N.J. Senate to kick off National Sunshine Week with bill that guts Open Public Records Act, ‘brings darkness’ instead

Sen. Paul Sarlo

Editor’s Note: This article was previously published by The Jersey Vindicator, which has made it available to all news media in New Jersey because of the importance of open public records. You can see the complete text of the draft bill at the Jersey Vindicator site.

State Sen. Paul Sarlo, left, a Democrat representing Bergen and Passaic Counties, is sponsoring a bill that would gut the state’s Open Public Records Act, taking away some of the most important provisions of the law. The law, commonly referred to as OPRA, gives citizens rights to access public information and helps them understand how their government functions.

The Senate Budget and Appropriations Committee will review the bill, S-2930, at a public hearing at 10 a.m. on Monday, March 11 in Committee Room 4 on the 1st floor of the State House Annex in Trenton. Members of the public can attend and comment, and can also contact Senators who serve on the committee. Sarlo chairs the committee, and Sen. Linda Greenstein (D-Middlesex) is the co-chair of the committee.

“It’s shocking that the Legislature has opted to kick off Sunshine Week by putting forth yet another disastrous bill to gut OPRA,” Lawyer C.J. Griffin said. “There is nothing pro-transparency in this bill — every provision that is added or amended significantly undermines the public’s right to information and makes it much harder, if not impossible, for reporters to do their jobs. This bill brings us darkness, not sunshine.”

Lawyer Walter Luers, president of the New Jersey Foundation for Open Government pointed out that the bill was introduced on March 4, and will already be heard by the Senate Budget And Appropriations Committee on March 11.
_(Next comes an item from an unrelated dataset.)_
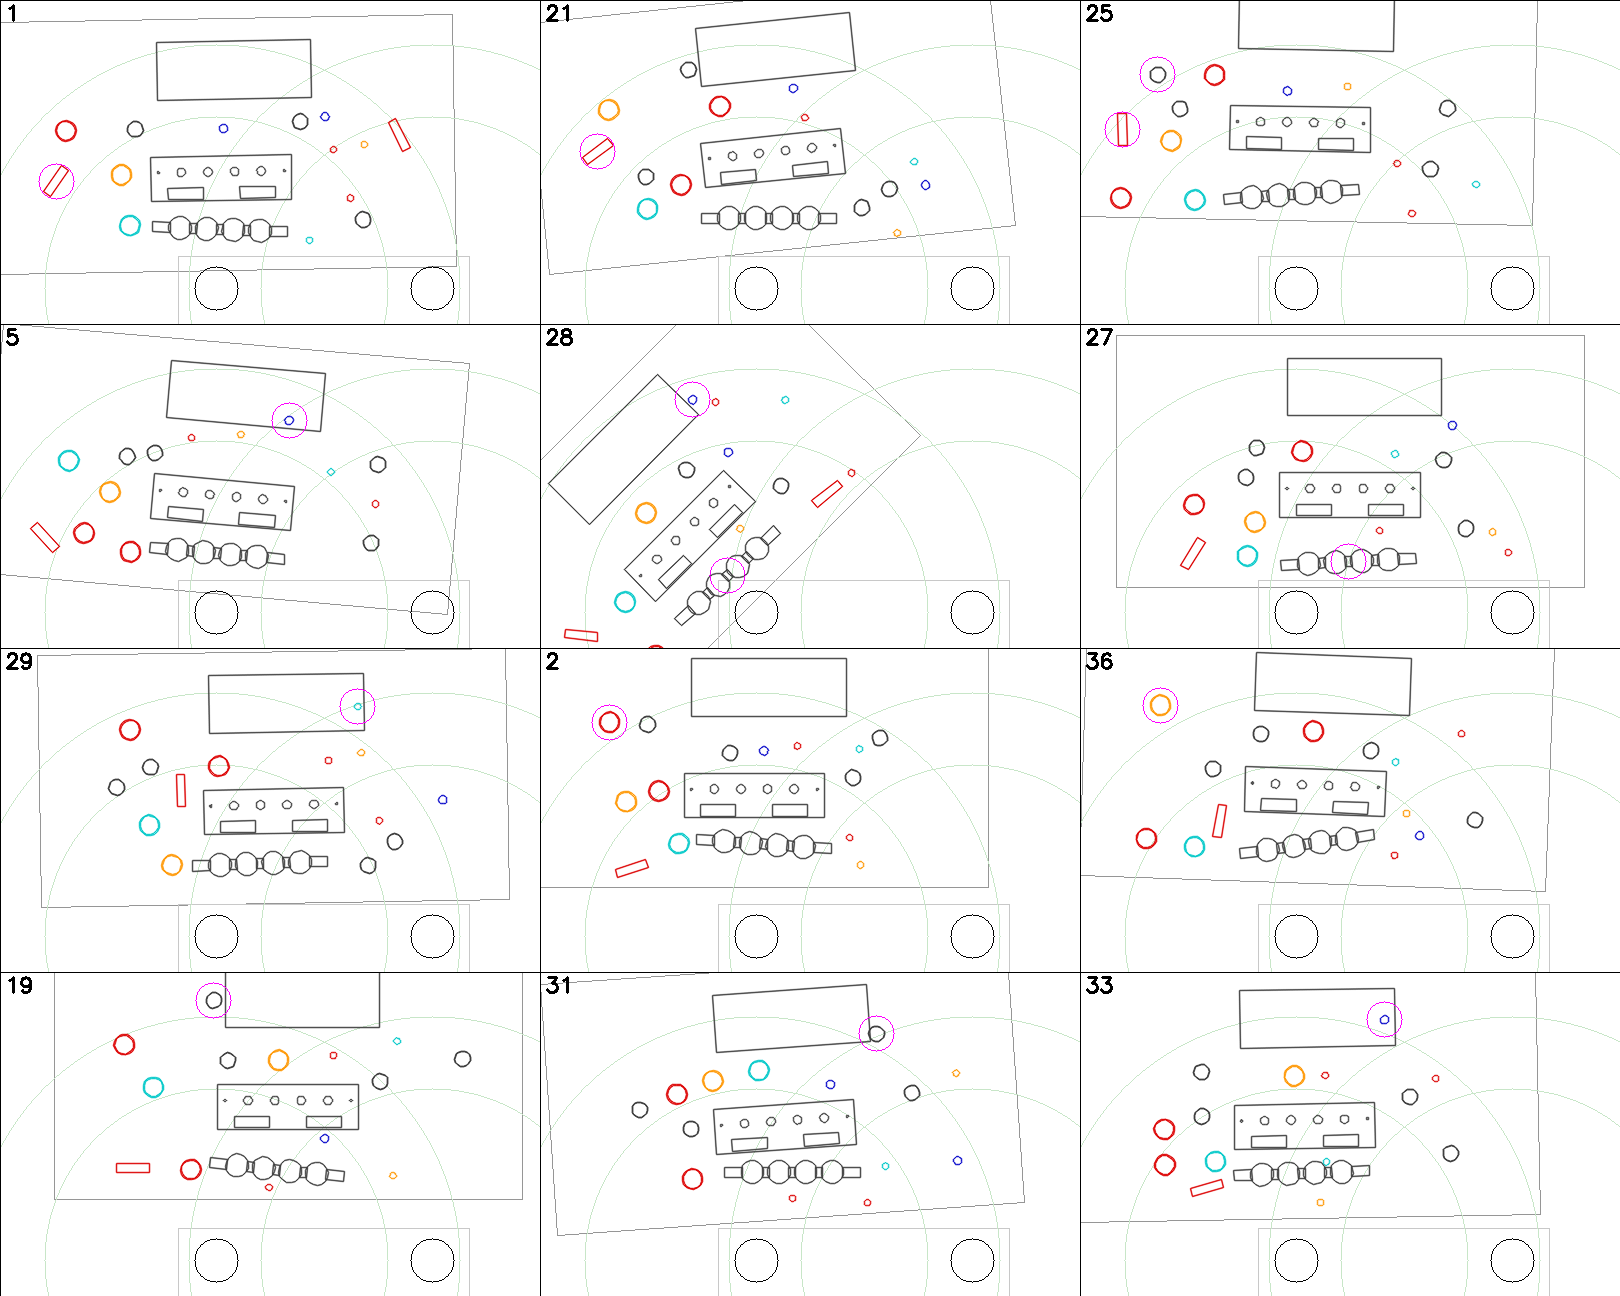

“Any good faith attempt at reform would have involved all stakeholders. So far, none of the stakeholders that I have contacted this evening were aware of the new legislation,” Luers said. “While we, again, would welcome the opportunity to engage in good-faith discussions on meaningful reform, this is not how the Senate should go about it.”

Major provisions of the bill:

  • The bill guts fee-shifting by making it discretionary, not mandatory, which will make it difficult for requestors who are denied records to find lawyers to represent them to fight records denials from agencies that don’t follow the law and wrongfully deny access to public records.
  • The bill would make any “draft” private, which experts say makes it ripe for abuse.
  • The bill exempts all email logs and call logs.
  • The bill makes it much harder to request emails because a “specific subject matter” and “discrete and limited time period” must be provided, and the requestor must identify the specific person (not a job title, for example) whose email must be searched. That means the requestor must know the names of the people involved at the public agency.
  • Records custodians can deny any request if the agency thinks it could lead to “harassment,” which is vague and subjective.
  • The bill exempts all metadata.
  • A “task force” would be created to study police records, and the task force would be stacked with law enforcement and government representatives.
  • The bill exempts email addresses, home addresses, and pet license information.
  • The bill mandates the use of an OPRA request form, adding one more hurdle to obtaining records. Currently, citizens can email requests without using an official form.
  • The clock starts ticking for custodians to fill a request when the custodian “receives” the request. This means if a custodian is away from work, those days don’t count in terms of the timeframe for responding to requests. As it already stands, most custodians routinely request one or two extensions to produce records.
  • Records custodians will no longer have to give requestors documents in the format the requestors want anymore. For example, you may want a document sent to you via email, and the custodian could insist on giving you a paper copy instead.
  • You cannot request a record if it relates to current litigation against a public agency or if it is duplicative of a discovery request. Lawyers say this affects their ability to do work for their clients.
  • Records custodians can take 14 days to fill a request if they have to review it for Daniel’s Law compliance. Daniel’s Law forbids the disclosure of home addresses for public officials.
  • The bill would take away the incentive to comply with OPRA because it revokes the personal liability of records custodians for willful violations of the statute. Instead, the agency and thus the taxpayers would pay the fine. 
  • The bill also significantly limits “commercial” requests.

Luers said the provision of the bill that requires a records custodian to deny access “when the public agency has reason to believe that disclosure of such personal information may result in harassment, unwanted solicitation, identity theft, or opportunities for other criminal acts”  would open the floodgates to denials of access of all kinds of records since it’s theoretically possible to misuse any information or data.

The bill would reverse a landmark case, Paff v. Galloway, by eliminating access to email logs.  It would expand OPRA’s privacy provision to require records custodians to protect from public access “information that might reasonably lead to disclosure of a person’s personal information.” 

“Might” is an awfully thin reed on which to perch a brand new exception to access,” Luers said.